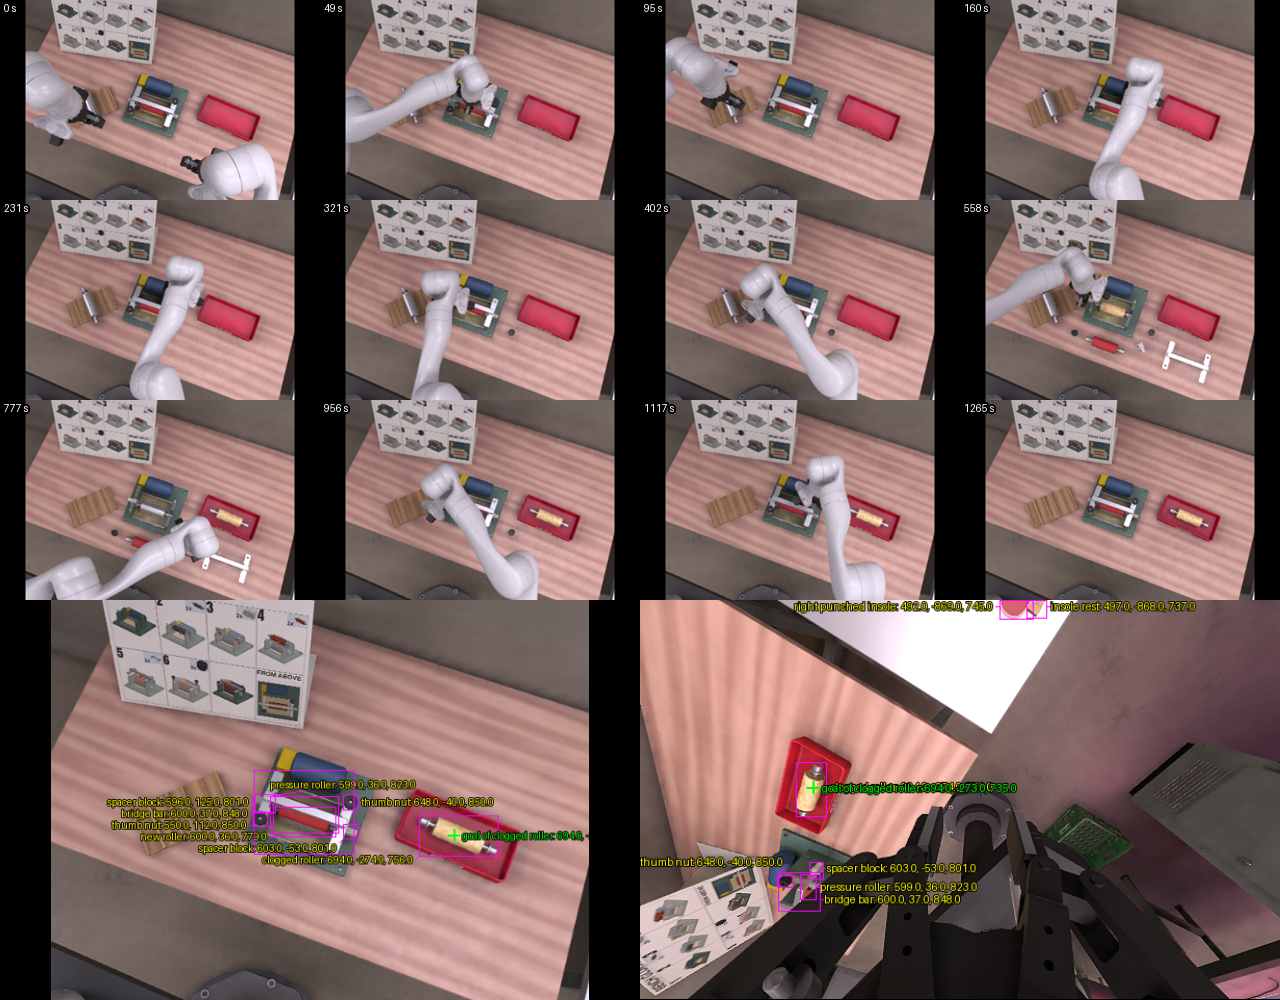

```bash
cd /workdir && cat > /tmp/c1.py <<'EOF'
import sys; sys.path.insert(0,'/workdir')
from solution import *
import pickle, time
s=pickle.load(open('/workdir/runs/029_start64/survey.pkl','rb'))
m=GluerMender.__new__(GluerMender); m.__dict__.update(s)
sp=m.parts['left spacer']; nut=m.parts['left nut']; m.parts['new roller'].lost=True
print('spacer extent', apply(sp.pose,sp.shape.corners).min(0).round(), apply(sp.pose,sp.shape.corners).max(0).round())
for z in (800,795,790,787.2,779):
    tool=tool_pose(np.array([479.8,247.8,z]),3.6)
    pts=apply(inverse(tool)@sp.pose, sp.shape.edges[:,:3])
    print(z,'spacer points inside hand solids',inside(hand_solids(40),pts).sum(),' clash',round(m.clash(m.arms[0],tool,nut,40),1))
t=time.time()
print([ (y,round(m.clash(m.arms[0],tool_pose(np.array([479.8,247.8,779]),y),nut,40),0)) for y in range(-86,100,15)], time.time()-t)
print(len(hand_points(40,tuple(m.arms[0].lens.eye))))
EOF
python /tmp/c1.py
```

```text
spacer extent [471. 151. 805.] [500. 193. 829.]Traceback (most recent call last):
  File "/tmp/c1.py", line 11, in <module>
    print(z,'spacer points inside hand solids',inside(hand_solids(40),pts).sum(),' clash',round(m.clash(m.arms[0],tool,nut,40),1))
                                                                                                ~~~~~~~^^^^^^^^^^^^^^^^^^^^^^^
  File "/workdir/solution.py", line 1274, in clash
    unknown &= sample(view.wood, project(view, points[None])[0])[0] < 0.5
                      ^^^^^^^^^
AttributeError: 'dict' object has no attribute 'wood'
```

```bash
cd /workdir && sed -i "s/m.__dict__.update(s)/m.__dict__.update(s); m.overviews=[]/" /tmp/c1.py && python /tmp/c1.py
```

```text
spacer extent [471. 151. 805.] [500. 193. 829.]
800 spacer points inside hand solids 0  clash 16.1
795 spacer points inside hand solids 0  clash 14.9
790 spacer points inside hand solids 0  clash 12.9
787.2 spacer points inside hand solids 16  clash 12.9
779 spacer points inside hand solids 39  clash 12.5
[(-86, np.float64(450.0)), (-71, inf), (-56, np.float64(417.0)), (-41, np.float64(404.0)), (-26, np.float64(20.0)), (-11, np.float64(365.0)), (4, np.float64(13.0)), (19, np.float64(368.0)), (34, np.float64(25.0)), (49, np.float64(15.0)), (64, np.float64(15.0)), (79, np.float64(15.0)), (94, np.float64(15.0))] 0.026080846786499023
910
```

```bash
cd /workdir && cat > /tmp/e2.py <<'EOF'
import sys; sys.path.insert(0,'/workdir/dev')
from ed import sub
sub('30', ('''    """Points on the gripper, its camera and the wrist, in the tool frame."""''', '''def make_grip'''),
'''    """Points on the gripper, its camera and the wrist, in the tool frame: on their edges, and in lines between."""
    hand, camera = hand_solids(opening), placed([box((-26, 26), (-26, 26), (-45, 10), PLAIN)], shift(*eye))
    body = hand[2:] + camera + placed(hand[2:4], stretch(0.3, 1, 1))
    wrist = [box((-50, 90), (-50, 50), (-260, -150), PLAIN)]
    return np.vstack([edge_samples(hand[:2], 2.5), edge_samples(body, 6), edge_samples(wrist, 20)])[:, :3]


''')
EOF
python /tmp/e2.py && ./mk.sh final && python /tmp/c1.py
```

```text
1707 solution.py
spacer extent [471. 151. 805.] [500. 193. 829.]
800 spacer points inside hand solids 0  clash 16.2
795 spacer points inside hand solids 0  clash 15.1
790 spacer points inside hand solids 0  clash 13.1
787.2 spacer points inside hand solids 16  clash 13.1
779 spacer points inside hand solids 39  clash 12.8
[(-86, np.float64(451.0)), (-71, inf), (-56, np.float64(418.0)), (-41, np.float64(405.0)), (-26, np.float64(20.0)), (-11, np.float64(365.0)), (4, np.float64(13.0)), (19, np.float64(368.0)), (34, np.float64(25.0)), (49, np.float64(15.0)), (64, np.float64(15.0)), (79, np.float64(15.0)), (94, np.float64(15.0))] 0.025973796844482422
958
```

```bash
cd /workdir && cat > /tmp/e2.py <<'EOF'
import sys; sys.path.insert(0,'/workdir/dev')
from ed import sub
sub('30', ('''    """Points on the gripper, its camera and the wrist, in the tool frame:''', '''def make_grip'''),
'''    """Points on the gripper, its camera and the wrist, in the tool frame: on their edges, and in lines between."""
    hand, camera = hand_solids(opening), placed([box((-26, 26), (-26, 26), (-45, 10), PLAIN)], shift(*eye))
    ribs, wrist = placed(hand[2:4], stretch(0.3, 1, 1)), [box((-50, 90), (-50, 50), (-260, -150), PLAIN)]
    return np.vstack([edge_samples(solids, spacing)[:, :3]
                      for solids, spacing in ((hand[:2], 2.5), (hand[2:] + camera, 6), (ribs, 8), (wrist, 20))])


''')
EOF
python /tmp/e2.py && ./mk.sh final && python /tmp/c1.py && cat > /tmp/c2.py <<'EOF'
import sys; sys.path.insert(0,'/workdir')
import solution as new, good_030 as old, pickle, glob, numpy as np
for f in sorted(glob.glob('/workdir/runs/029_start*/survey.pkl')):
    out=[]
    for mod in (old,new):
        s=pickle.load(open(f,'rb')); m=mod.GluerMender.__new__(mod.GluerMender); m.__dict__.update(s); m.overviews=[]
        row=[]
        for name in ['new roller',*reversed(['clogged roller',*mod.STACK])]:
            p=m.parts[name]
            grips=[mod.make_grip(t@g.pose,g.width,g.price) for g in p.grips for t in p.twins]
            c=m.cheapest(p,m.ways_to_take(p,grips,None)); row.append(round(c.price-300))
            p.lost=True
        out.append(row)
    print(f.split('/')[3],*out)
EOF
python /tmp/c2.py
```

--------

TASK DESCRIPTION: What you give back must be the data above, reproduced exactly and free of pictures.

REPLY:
```bash
cd /workdir && cat > /tmp/c1.py <<'EOF'
import sys; sys.path.insert(0,'/workdir')
from solution import *
import pickle, time
s=pickle.load(open('/workdir/runs/029_start64/survey.pkl','rb'))
m=GluerMender.__new__(GluerMender); m.__dict__.update(s)
sp=m.parts['left spacer']; nut=m.parts['left nut']; m.parts['new roller'].lost=True
print('spacer extent', apply(sp.pose,sp.shape.corners).min(0).round(), apply(sp.pose,sp.shape.corners).max(0).round())
for z in (800,795,790,787.2,779):
    tool=tool_pose(np.array([479.8,247.8,z]),3.6)
    pts=apply(inverse(tool)@sp.pose, sp.shape.edges[:,:3])
    print(z,'spacer points inside hand solids',inside(hand_solids(40),pts).sum(),' clash',round(m.clash(m.arms[0],tool,nut,40),1))
t=time.time()
print([ (y,round(m.clash(m.arms[0],tool_pose(np.array([479.8,247.8,779]),y),nut,40),0)) for y in range(-86,100,15)], time.time()-t)
print(len(hand_points(40,tuple(m.arms[0].lens.eye))))
EOF
python /tmp/c1.py
```

```text
spacer extent [471. 151. 805.] [500. 193. 829.]Traceback (most recent call last):
  File "/tmp/c1.py", line 11, in <module>
    print(z,'spacer points inside hand solids',inside(hand_solids(40),pts).sum(),' clash',round(m.clash(m.arms[0],tool,nut,40),1))
                                                                                                ~~~~~~~^^^^^^^^^^^^^^^^^^^^^^^
  File "/workdir/solution.py", line 1274, in clash
    unknown &= sample(view.wood, project(view, points[None])[0])[0] < 0.5
                      ^^^^^^^^^
AttributeError: 'dict' object has no attribute 'wood'
```

```bash
cd /workdir && sed -i "s/m.__dict__.update(s)/m.__dict__.update(s); m.overviews=[]/" /tmp/c1.py && python /tmp/c1.py
```

```text
spacer extent [471. 151. 805.] [500. 193. 829.]
800 spacer points inside hand solids 0  clash 16.1
795 spacer points inside hand solids 0  clash 14.9
790 spacer points inside hand solids 0  clash 12.9
787.2 spacer points inside hand solids 16  clash 12.9
779 spacer points inside hand solids 39  clash 12.5
[(-86, np.float64(450.0)), (-71, inf), (-56, np.float64(417.0)), (-41, np.float64(404.0)), (-26, np.float64(20.0)), (-11, np.float64(365.0)), (4, np.float64(13.0)), (19, np.float64(368.0)), (34, np.float64(25.0)), (49, np.float64(15.0)), (64, np.float64(15.0)), (79, np.float64(15.0)), (94, np.float64(15.0))] 0.026080846786499023
910
```

```bash
cd /workdir && cat > /tmp/e2.py <<'EOF'
import sys; sys.path.insert(0,'/workdir/dev')
from ed import sub
sub('30', ('''    """Points on the gripper, its camera and the wrist, in the tool frame."""''', '''def make_grip'''),
'''    """Points on the gripper, its camera and the wrist, in the tool frame: on their edges, and in lines between."""
    hand, camera = hand_solids(opening), placed([box((-26, 26), (-26, 26), (-45, 10), PLAIN)], shift(*eye))
    body = hand[2:] + camera + placed(hand[2:4], stretch(0.3, 1, 1))
    wrist = [box((-50, 90), (-50, 50), (-260, -150), PLAIN)]
    return np.vstack([edge_samples(hand[:2], 2.5), edge_samples(body, 6), edge_samples(wrist, 20)])[:, :3]


''')
EOF
python /tmp/e2.py && ./mk.sh final && python /tmp/c1.py
```

```text
1707 solution.py
spacer extent [471. 151. 805.] [500. 193. 829.]
800 spacer points inside hand solids 0  clash 16.2
795 spacer points inside hand solids 0  clash 15.1
790 spacer points inside hand solids 0  clash 13.1
787.2 spacer points inside hand solids 16  clash 13.1
779 spacer points inside hand solids 39  clash 12.8
[(-86, np.float64(451.0)), (-71, inf), (-56, np.float64(418.0)), (-41, np.float64(405.0)), (-26, np.float64(20.0)), (-11, np.float64(365.0)), (4, np.float64(13.0)), (19, np.float64(368.0)), (34, np.float64(25.0)), (49, np.float64(15.0)), (64, np.float64(15.0)), (79, np.float64(15.0)), (94, np.float64(15.0))] 0.025973796844482422
958
```

```bash
cd /workdir && cat > /tmp/e2.py <<'EOF'
import sys; sys.path.insert(0,'/workdir/dev')
from ed import sub
sub('30', ('''    """Points on the gripper, its camera and the wrist, in the tool frame:''', '''def make_grip'''),
'''    """Points on the gripper, its camera and the wrist, in the tool frame: on their edges, and in lines between."""
    hand, camera = hand_solids(opening), placed([box((-26, 26), (-26, 26), (-45, 10), PLAIN)], shift(*eye))
    ribs, wrist = placed(hand[2:4], stretch(0.3, 1, 1)), [box((-50, 90), (-50, 50), (-260, -150), PLAIN)]
    return np.vstack([edge_samples(solids, spacing)[:, :3]
                      for solids, spacing in ((hand[:2], 2.5), (hand[2:] + camera, 6), (ribs, 8), (wrist, 20))])


''')
EOF
python /tmp/e2.py && ./mk.sh final && python /tmp/c1.py && cat > /tmp/c2.py <<'EOF'
import sys; sys.path.insert(0,'/workdir')
import solution as new, good_030 as old, pickle, glob, numpy as np
for f in sorted(glob.glob('/workdir/runs/029_start*/survey.pkl')):
    out=[]
    for mod in (old,new):
        s=pickle.load(open(f,'rb')); m=mod.GluerMender.__new__(mod.GluerMender); m.__dict__.update(s); m.overviews=[]
        row=[]
        for name in ['new roller',*reversed(['clogged roller',*mod.STACK])]:
            p=m.parts[name]
            grips=[mod.make_grip(t@g.pose,g.width,g.price) for g in p.grips for t in p.twins]
            c=m.cheapest(p,m.ways_to_take(p,grips,None)); row.append(round(c.price-300))
            p.lost=True
        out.append(row)
    print(f.split('/')[3],*out)
EOF
python /tmp/c2.py
```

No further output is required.